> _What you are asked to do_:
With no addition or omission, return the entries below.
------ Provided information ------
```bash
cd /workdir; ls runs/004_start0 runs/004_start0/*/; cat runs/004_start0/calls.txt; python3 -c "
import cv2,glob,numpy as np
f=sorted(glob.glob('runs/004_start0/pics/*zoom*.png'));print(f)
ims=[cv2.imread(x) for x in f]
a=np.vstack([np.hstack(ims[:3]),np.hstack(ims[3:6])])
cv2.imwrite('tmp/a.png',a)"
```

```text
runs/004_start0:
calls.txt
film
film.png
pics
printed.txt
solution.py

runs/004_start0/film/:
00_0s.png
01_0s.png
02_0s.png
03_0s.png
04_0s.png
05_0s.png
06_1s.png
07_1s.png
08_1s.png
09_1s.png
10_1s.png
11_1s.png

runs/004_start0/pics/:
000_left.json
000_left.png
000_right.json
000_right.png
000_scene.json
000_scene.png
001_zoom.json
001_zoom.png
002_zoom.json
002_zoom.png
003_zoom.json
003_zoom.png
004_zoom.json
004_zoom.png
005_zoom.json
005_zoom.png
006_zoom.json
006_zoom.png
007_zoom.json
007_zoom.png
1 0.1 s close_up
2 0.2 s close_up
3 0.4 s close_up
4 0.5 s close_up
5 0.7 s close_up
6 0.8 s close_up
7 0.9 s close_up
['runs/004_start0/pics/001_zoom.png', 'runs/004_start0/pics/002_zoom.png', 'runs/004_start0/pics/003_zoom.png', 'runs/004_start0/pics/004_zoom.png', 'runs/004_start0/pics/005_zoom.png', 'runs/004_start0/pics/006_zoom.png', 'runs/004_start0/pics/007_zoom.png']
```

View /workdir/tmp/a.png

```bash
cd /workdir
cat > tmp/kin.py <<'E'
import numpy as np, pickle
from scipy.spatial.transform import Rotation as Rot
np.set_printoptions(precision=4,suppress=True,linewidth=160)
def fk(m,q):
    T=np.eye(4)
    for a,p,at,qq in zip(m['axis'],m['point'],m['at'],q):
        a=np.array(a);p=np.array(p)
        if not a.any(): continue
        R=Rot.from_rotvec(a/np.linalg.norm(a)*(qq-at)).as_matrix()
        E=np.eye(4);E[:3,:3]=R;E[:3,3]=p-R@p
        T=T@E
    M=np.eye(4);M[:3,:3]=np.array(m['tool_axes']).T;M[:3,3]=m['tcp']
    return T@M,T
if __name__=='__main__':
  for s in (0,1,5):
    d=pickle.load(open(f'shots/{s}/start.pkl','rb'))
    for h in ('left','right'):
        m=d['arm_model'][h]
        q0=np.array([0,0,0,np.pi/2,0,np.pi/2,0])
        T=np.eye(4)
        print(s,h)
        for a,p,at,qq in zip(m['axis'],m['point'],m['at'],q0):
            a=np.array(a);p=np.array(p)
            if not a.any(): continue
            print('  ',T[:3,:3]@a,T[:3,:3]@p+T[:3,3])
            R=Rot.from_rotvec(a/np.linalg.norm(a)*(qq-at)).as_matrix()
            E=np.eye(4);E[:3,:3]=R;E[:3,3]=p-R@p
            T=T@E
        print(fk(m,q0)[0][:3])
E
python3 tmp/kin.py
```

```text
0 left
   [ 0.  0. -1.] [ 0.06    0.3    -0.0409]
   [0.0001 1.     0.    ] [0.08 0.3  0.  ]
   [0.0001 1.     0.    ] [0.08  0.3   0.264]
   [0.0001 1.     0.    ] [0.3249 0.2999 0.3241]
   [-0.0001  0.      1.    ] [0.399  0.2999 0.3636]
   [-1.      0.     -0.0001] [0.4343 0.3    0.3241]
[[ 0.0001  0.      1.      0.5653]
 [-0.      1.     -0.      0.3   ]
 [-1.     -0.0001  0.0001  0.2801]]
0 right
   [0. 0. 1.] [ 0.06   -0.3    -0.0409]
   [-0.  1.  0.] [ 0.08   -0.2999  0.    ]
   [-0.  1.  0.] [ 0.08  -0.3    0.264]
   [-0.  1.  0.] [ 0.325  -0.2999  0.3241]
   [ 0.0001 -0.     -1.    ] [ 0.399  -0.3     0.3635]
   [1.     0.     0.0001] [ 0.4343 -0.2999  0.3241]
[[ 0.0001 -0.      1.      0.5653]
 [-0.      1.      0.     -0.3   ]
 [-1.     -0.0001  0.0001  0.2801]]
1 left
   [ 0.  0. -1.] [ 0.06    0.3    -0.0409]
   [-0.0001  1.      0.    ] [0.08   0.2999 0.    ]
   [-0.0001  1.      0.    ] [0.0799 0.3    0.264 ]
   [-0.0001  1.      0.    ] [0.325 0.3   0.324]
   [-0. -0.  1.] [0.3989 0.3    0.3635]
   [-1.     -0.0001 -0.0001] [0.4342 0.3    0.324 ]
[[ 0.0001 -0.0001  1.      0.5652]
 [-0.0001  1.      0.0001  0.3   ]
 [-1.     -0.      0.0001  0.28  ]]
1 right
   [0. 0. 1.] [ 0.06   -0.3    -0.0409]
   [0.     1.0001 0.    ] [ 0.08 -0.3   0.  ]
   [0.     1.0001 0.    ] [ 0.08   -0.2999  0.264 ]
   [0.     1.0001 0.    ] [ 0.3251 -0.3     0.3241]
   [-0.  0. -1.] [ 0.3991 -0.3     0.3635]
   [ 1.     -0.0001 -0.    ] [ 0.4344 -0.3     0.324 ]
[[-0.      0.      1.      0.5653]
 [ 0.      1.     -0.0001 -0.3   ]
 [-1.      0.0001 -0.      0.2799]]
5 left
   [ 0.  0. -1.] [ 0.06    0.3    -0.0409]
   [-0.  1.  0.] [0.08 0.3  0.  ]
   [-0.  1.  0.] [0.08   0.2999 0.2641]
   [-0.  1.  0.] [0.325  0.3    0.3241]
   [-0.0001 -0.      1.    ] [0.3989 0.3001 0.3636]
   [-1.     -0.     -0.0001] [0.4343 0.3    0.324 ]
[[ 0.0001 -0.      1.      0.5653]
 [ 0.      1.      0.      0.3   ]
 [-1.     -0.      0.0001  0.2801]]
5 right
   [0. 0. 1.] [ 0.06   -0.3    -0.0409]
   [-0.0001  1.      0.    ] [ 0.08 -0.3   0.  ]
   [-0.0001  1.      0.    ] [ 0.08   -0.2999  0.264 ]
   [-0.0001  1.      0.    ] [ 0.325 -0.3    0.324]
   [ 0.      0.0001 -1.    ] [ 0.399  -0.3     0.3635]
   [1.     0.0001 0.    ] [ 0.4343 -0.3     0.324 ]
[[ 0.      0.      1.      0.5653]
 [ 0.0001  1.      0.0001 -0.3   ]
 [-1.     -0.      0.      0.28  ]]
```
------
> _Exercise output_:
```bash
cd /workdir; ls runs/004_start0 runs/004_start0/*/; cat runs/004_start0/calls.txt; python3 -c "
import cv2,glob,numpy as np
f=sorted(glob.glob('runs/004_start0/pics/*zoom*.png'));print(f)
ims=[cv2.imread(x) for x in f]
a=np.vstack([np.hstack(ims[:3]),np.hstack(ims[3:6])])
cv2.imwrite('tmp/a.png',a)"
```

```text
runs/004_start0:
calls.txt
film
film.png
pics
printed.txt
solution.py

runs/004_start0/film/:
00_0s.png
01_0s.png
02_0s.png
03_0s.png
04_0s.png
05_0s.png
06_1s.png
07_1s.png
08_1s.png
09_1s.png
10_1s.png
11_1s.png

runs/004_start0/pics/:
000_left.json
000_left.png
000_right.json
000_right.png
000_scene.json
000_scene.png
001_zoom.json
001_zoom.png
002_zoom.json
002_zoom.png
003_zoom.json
003_zoom.png
004_zoom.json
004_zoom.png
005_zoom.json
005_zoom.png
006_zoom.json
006_zoom.png
007_zoom.json
007_zoom.png
1 0.1 s close_up
2 0.2 s close_up
3 0.4 s close_up
4 0.5 s close_up
5 0.7 s close_up
6 0.8 s close_up
7 0.9 s close_up
['runs/004_start0/pics/001_zoom.png', 'runs/004_start0/pics/002_zoom.png', 'runs/004_start0/pics/003_zoom.png', 'runs/004_start0/pics/004_zoom.png', 'runs/004_start0/pics/005_zoom.png', 'runs/004_start0/pics/006_zoom.png', 'runs/004_start0/pics/007_zoom.png']
```

View /workdir/tmp/a.png

```bash
cd /workdir
cat > tmp/kin.py <<'E'
import numpy as np, pickle
from scipy.spatial.transform import Rotation as Rot
np.set_printoptions(precision=4,suppress=True,linewidth=160)
def fk(m,q):
    T=np.eye(4)
    for a,p,at,qq in zip(m['axis'],m['point'],m['at'],q):
        a=np.array(a);p=np.array(p)
        if not a.any(): continue
        R=Rot.from_rotvec(a/np.linalg.norm(a)*(qq-at)).as_matrix()
        E=np.eye(4);E[:3,:3]=R;E[:3,3]=p-R@p
        T=T@E
    M=np.eye(4);M[:3,:3]=np.array(m['tool_axes']).T;M[:3,3]=m['tcp']
    return T@M,T
if __name__=='__main__':
  for s in (0,1,5):
    d=pickle.load(open(f'shots/{s}/start.pkl','rb'))
    for h in ('left','right'):
        m=d['arm_model'][h]
        q0=np.array([0,0,0,np.pi/2,0,np.pi/2,0])
        T=np.eye(4)
        print(s,h)
        for a,p,at,qq in zip(m['axis'],m['point'],m['at'],q0):
            a=np.array(a);p=np.array(p)
            if not a.any(): continue
            print('  ',T[:3,:3]@a,T[:3,:3]@p+T[:3,3])
            R=Rot.from_rotvec(a/np.linalg.norm(a)*(qq-at)).as_matrix()
            E=np.eye(4);E[:3,:3]=R;E[:3,3]=p-R@p
            T=T@E
        print(fk(m,q0)[0][:3])
E
python3 tmp/kin.py
```

```text
0 left
   [ 0.  0. -1.] [ 0.06    0.3    -0.0409]
   [0.0001 1.     0.    ] [0.08 0.3  0.  ]
   [0.0001 1.     0.    ] [0.08  0.3   0.264]
   [0.0001 1.     0.    ] [0.3249 0.2999 0.3241]
   [-0.0001  0.      1.    ] [0.399  0.2999 0.3636]
   [-1.      0.     -0.0001] [0.4343 0.3    0.3241]
[[ 0.0001  0.      1.      0.5653]
 [-0.      1.     -0.      0.3   ]
 [-1.     -0.0001  0.0001  0.2801]]
0 right
   [0. 0. 1.] [ 0.06   -0.3    -0.0409]
   [-0.  1.  0.] [ 0.08   -0.2999  0.    ]
   [-0.  1.  0.] [ 0.08  -0.3    0.264]
   [-0.  1.  0.] [ 0.325  -0.2999  0.3241]
   [ 0.0001 -0.     -1.    ] [ 0.399  -0.3     0.3635]
   [1.     0.     0.0001] [ 0.4343 -0.2999  0.3241]
[[ 0.0001 -0.      1.      0.5653]
 [-0.      1.      0.     -0.3   ]
 [-1.     -0.0001  0.0001  0.2801]]
1 left
   [ 0.  0. -1.] [ 0.06    0.3    -0.0409]
   [-0.0001  1.      0.    ] [0.08   0.2999 0.    ]
   [-0.0001  1.      0.    ] [0.0799 0.3    0.264 ]
   [-0.0001  1.      0.    ] [0.325 0.3   0.324]
   [-0. -0.  1.] [0.3989 0.3    0.3635]
   [-1.     -0.0001 -0.0001] [0.4342 0.3    0.324 ]
[[ 0.0001 -0.0001  1.      0.5652]
 [-0.0001  1.      0.0001  0.3   ]
 [-1.     -0.      0.0001  0.28  ]]
1 right
   [0. 0. 1.] [ 0.06   -0.3    -0.0409]
   [0.     1.0001 0.    ] [ 0.08 -0.3   0.  ]
   [0.     1.0001 0.    ] [ 0.08   -0.2999  0.264 ]
   [0.     1.0001 0.    ] [ 0.3251 -0.3     0.3241]
   [-0.  0. -1.] [ 0.3991 -0.3     0.3635]
   [ 1.     -0.0001 -0.    ] [ 0.4344 -0.3     0.324 ]
[[-0.      0.      1.      0.5653]
 [ 0.      1.     -0.0001 -0.3   ]
 [-1.      0.0001 -0.      0.2799]]
5 left
   [ 0.  0. -1.] [ 0.06    0.3    -0.0409]
   [-0.  1.  0.] [0.08 0.3  0.  ]
   [-0.  1.  0.] [0.08   0.2999 0.2641]
   [-0.  1.  0.] [0.325  0.3    0.3241]
   [-0.0001 -0.      1.    ] [0.3989 0.3001 0.3636]
   [-1.     -0.     -0.0001] [0.4343 0.3    0.324 ]
[[ 0.0001 -0.      1.      0.5653]
 [ 0.      1.      0.      0.3   ]
 [-1.     -0.      0.0001  0.2801]]
5 right
   [0. 0. 1.] [ 0.06   -0.3    -0.0409]
   [-0.0001  1.      0.    ] [ 0.08 -0.3   0.  ]
   [-0.0001  1.      0.    ] [ 0.08   -0.2999  0.264 ]
   [-0.0001  1.      0.    ] [ 0.325 -0.3    0.324]
   [ 0.      0.0001 -1.    ] [ 0.399  -0.3     0.3635]
   [1.     0.0001 0.    ] [ 0.4343 -0.3     0.324 ]
[[ 0.      0.      1.      0.5653]
 [ 0.0001  1.      0.0001 -0.3   ]
 [-1.     -0.      0.      0.28  ]]
```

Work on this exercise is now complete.